Last Updated on August 5, 2021

PLOT: An ex-gangster (Nicolas Cage) goes for revenge after his teenage daughter is murdered.

REVIEW: RAGE – aka TOKAREV, is a real bummer. After his awards-calibre performance in JOE, Nicolas Cage seemed prime for a comeback, but a recent slew of trailers for increasingly low-rent actioners have suggested that – for whatever reasons – a resurgent career in indie drama is not in the cards for Cage (at least not yet). The title of this movie perfectly sums up how lazy it is. Nicolas Cage in RAGE? Cage RAGE? Sigh.
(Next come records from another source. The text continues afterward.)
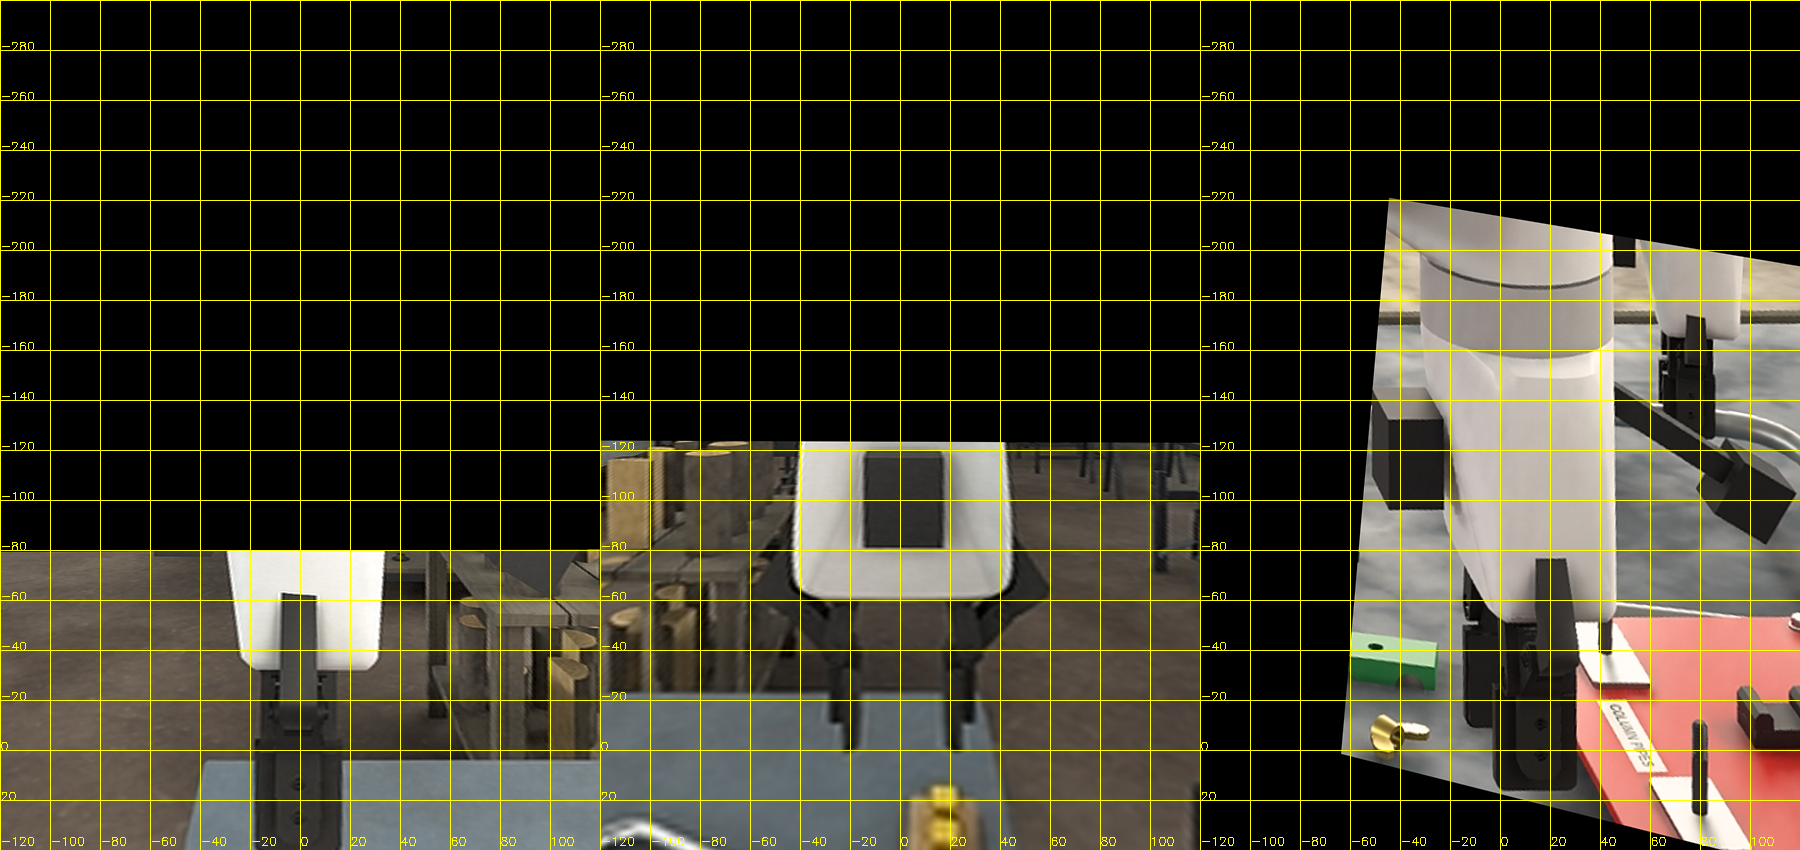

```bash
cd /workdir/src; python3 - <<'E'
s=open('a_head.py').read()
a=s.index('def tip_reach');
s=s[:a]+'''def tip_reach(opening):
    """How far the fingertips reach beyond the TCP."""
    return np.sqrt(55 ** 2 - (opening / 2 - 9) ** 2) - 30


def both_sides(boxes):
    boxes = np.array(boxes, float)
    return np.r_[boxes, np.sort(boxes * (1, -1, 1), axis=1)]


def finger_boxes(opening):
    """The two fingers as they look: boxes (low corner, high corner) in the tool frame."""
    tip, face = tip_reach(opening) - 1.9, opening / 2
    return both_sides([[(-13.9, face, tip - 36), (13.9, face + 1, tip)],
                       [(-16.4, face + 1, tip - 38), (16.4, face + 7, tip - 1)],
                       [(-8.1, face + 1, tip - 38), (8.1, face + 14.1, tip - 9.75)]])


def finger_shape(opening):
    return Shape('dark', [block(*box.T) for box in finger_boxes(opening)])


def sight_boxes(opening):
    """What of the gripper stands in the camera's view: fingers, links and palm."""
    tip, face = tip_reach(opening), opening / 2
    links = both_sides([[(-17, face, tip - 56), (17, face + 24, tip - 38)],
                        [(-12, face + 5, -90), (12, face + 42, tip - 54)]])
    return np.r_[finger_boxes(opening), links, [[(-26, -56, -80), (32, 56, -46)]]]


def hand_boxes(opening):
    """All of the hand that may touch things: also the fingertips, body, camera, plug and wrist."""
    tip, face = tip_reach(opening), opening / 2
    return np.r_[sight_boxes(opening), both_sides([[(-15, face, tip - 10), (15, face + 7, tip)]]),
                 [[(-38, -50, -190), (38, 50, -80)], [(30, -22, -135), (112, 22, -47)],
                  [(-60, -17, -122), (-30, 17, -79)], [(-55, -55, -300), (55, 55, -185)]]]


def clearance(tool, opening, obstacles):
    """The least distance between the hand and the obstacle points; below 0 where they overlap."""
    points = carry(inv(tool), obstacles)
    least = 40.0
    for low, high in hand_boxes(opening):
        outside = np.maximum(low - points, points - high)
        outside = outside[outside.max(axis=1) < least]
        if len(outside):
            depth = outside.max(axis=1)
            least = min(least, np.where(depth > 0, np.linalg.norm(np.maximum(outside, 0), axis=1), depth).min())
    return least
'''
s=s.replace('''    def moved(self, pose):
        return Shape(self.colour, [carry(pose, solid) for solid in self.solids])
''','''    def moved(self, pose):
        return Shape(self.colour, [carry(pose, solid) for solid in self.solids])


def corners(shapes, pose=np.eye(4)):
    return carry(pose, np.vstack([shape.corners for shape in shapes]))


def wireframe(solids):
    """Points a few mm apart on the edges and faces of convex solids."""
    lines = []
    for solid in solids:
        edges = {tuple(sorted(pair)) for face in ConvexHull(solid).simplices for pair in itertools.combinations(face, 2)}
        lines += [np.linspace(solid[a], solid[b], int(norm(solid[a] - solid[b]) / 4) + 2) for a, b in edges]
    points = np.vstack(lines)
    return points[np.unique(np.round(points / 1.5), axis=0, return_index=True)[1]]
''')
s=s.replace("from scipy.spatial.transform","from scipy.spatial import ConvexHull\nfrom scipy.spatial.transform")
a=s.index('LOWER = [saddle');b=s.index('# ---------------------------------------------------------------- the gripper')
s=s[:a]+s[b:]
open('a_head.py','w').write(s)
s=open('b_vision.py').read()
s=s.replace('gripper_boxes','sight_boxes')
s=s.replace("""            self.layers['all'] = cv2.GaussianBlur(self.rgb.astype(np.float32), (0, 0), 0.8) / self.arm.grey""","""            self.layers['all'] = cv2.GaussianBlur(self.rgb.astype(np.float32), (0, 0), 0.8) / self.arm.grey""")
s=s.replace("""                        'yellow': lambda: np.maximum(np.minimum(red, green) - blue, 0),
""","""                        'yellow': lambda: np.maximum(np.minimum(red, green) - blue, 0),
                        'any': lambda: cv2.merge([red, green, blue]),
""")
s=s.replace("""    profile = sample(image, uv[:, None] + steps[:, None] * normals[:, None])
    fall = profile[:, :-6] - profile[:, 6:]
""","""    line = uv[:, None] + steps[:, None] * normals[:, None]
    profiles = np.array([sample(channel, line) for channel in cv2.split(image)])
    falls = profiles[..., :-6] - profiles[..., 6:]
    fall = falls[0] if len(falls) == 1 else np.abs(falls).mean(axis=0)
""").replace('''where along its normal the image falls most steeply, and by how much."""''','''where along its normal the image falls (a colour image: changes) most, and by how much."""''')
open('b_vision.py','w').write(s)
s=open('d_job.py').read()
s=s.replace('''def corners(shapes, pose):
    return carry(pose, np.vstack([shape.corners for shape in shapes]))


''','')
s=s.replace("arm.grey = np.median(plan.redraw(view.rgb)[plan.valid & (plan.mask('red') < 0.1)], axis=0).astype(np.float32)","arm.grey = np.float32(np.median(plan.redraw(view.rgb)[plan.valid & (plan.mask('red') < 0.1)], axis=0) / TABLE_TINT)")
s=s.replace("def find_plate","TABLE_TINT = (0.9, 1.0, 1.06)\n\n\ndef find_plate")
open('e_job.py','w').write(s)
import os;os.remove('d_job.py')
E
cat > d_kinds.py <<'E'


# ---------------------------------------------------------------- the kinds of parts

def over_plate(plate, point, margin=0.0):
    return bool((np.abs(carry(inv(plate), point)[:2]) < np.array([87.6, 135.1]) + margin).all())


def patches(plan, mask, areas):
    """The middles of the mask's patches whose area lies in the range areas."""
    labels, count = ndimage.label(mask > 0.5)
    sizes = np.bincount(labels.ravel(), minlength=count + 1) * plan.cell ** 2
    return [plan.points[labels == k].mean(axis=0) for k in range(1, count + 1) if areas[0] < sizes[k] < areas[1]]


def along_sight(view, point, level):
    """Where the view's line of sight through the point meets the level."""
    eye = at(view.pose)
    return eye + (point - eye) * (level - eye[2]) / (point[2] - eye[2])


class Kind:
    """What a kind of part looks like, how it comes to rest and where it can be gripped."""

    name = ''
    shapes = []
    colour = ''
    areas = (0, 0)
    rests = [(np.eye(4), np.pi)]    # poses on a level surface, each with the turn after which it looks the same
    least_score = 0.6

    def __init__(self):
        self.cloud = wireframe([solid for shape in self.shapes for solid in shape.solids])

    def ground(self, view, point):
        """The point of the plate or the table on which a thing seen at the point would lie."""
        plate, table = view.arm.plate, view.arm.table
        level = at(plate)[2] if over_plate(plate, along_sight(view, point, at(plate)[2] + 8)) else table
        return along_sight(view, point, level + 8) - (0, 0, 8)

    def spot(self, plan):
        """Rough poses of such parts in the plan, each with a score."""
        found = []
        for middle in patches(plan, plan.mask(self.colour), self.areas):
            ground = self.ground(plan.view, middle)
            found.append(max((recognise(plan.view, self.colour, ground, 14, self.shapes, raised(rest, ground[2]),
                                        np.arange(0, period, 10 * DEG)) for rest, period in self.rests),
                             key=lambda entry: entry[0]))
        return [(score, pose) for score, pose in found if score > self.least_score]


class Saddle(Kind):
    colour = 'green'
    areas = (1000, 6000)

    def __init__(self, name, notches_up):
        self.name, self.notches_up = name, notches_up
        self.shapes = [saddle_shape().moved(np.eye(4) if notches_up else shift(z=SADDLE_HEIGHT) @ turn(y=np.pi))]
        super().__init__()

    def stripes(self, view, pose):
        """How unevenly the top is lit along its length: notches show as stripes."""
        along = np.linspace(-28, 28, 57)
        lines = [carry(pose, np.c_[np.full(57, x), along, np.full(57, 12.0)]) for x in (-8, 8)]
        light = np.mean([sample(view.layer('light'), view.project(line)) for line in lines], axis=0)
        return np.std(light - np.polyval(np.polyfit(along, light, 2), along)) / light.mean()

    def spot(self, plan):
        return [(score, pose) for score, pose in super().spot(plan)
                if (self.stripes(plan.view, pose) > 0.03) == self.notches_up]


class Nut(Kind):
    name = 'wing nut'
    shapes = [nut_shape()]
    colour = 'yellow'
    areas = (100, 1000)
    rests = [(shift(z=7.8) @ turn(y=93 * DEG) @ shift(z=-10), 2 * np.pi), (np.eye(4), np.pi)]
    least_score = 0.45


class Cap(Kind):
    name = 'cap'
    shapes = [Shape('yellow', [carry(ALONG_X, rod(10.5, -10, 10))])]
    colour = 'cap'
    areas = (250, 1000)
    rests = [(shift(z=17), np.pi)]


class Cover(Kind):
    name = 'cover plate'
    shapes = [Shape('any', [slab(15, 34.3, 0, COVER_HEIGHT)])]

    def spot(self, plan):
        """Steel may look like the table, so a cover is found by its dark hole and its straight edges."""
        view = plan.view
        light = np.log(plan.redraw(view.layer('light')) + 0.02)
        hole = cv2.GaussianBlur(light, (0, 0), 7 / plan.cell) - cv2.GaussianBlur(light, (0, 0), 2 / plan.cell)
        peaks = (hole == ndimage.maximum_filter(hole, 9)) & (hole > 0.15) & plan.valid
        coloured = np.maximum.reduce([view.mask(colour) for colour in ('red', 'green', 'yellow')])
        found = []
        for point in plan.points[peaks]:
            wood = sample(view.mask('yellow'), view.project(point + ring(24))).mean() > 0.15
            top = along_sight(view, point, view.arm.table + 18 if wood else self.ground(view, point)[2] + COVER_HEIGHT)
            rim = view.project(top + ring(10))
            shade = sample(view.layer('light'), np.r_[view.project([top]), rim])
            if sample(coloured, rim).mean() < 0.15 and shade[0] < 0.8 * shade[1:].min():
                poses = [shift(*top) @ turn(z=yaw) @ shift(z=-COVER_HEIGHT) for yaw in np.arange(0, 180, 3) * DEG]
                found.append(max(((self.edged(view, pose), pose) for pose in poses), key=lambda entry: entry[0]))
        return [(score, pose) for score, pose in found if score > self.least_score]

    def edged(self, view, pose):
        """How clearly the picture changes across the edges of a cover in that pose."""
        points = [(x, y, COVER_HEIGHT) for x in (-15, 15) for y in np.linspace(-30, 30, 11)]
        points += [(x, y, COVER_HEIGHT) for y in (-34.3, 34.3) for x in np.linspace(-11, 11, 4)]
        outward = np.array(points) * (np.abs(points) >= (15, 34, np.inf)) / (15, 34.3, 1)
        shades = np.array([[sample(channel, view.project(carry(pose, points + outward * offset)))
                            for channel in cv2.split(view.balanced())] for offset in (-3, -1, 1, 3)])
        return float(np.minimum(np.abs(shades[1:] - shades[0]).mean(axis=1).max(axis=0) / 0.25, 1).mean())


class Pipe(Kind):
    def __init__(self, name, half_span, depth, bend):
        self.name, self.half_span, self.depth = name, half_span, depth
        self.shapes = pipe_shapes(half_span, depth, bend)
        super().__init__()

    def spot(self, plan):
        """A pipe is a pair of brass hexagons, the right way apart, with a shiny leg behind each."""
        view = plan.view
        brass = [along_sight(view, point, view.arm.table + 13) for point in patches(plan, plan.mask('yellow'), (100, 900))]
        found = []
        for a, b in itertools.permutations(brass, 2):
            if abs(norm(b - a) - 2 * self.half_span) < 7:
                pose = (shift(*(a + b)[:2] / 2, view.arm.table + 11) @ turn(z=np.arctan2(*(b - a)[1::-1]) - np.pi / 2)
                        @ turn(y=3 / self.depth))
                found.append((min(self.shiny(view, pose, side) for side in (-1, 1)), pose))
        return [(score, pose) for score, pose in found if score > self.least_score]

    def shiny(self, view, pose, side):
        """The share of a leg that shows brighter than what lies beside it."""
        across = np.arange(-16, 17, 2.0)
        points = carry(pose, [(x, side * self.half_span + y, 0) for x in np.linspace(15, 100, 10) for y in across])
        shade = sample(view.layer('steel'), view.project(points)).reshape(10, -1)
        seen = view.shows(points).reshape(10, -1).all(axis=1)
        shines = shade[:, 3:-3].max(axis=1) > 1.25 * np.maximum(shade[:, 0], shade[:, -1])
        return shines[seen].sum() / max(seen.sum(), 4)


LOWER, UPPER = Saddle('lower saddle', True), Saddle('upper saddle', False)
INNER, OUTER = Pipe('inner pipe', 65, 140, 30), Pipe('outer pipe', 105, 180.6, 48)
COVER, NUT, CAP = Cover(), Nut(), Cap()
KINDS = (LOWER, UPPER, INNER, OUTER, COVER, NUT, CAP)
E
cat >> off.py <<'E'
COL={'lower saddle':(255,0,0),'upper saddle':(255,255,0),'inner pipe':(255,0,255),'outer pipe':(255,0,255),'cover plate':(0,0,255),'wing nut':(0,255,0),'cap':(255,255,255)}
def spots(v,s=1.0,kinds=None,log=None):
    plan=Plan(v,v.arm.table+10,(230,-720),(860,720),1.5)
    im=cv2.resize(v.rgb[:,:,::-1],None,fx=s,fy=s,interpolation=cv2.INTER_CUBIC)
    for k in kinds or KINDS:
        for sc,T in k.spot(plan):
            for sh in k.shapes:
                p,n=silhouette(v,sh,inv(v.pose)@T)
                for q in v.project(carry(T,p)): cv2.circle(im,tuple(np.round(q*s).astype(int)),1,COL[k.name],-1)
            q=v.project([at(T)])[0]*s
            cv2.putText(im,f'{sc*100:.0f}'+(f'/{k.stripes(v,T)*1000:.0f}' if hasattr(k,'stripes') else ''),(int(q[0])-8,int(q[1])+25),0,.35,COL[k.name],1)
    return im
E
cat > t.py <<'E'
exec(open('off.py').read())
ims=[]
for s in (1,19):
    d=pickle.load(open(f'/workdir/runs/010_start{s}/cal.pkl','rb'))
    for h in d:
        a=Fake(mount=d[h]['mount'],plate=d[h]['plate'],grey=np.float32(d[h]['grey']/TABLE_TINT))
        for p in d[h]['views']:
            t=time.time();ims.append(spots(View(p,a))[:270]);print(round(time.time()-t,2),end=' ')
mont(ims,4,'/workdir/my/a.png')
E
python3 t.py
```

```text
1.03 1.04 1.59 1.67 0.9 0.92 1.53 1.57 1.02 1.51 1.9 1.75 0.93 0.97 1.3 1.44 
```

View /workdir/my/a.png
This is the kind of movie that – had it been made in the nineties – would have been a direct-to-video movie starring a guy like Lorenzo Lamas. It's so paint-by-the-numbers and low-rent that it's actually embarrassing to watch Cage here, as he alternately seems bored, or goes way over the top to at least wring a few unintentional laughs out of the material. If Cage was in danger of going the DTV route with SEEKING JUSTICE and STOLEN, RAGE is an unfortunate further step into a class of movie better left to over-the-hill d-listers like Steven Seagal than a guy like Cage, who still at least has the potential to be great.

We've seen this kind of programmer over-and-over again. Cage plays a tough-guy construction magnate (we know he's tough because he sports mutton-chop sideburns) with a shady past, a loving daughter, and a drop-dead gorgeous young wife (Rachel Nichols). Anyone wanna bet he'll be thrown back into his former life as a thug? A HISTORY OF VIOLENCE this is not, although clearly everyone involved was hoping for something along those lines, with a ludicrous third-act twist that tries to set this up as more than the generic actioner it can't help being. I don't know who's at fault here. Is it director Paco Cabezas, who tries to give the film an arty sheen with slo-mo shootouts and a hilariously melodramatic score (complete with choral solos)? Is it the writers, who must have pitched this as DEATH WISH meets TAKEN (only – ya know – bad)? Or is it Cage himself, who one can only assume took the role because it didn't seem especially taxing, especially compared to something like JOE. Who knows?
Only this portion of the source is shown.